Therapeutic options in metastatic uveal melanoma

Purpose Despite the advances in the treatment of uveal melanoma (UM), randomized studies have demonstrated that the metastatic risk was similar after enucleation or conservative treatment. Survival has not improved and enucleation remains the treatment of choice for large tumors. Methods Up to 50% of patients develop metastases, to the liver in 90% of cases,usually leading to death. Metastases are rarely detected at the time of diagnosis, and in contrast with cutaneous melanoma, occur via hematogenous spread. There is no standard adjuvant treatment to prevent metastases. Today, genome‐wide techniques of genomic and expression profiling make it possible to improve the characterization of high‐risk UM. Recently, mutations in the GNAQ/11 genes have been described as oncogenic drivers in UM and consequently potential therapeutic targets. Since the identification of genomic abnormalities correlated with the metastatic risk, techniques of fine needle aspiration biopsies have been developed and systematic genetic analysis of UM became recommended for the next years, in the prospect of future adjuvant trials based on potential biological targets to be tested in preclinical animal models.

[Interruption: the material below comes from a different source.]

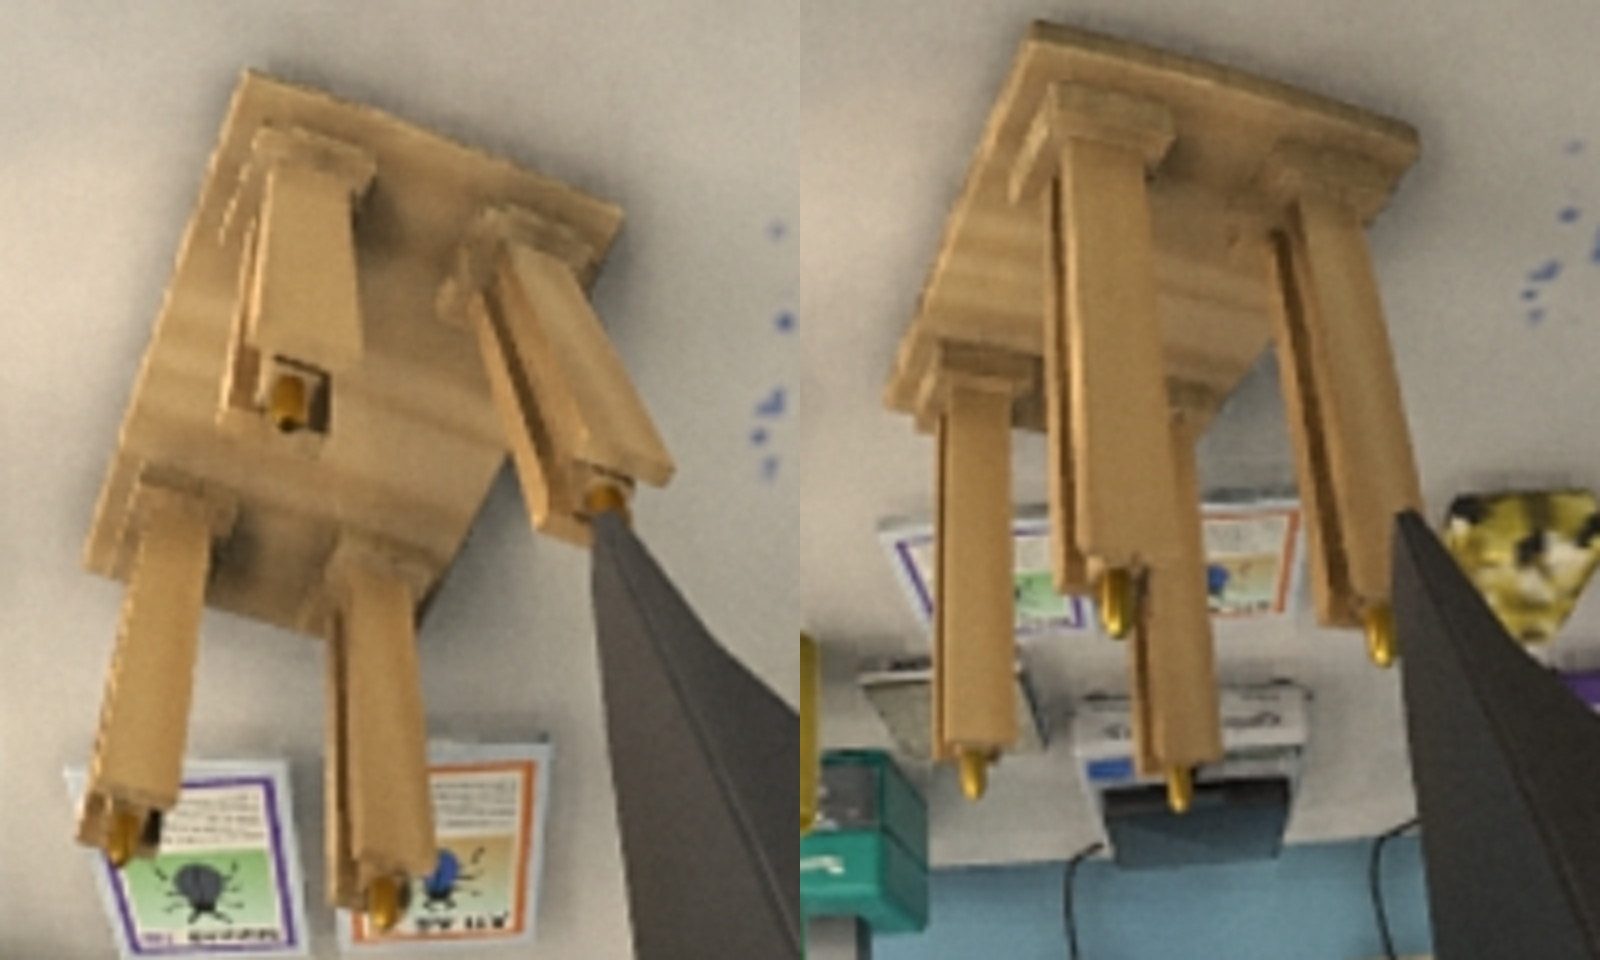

Results Relevant clinical data and dedicated studies in metastatic UM patients are lacking. Only 25 prospective clinical trials were published in the last 30 years,none of them reported a randomized phase III trial. In a retrospective series of 470 metastatic patients managed at Institut Curie (2000‐2008), the median overall survival was 13 months, with a significant difference according to the first treatment in the metastatic setting: 28, 12 and 4 months for liver surgery, any systemic treatment, best supportive care respectively Conclusion We will review current options and future developments for UM treatment.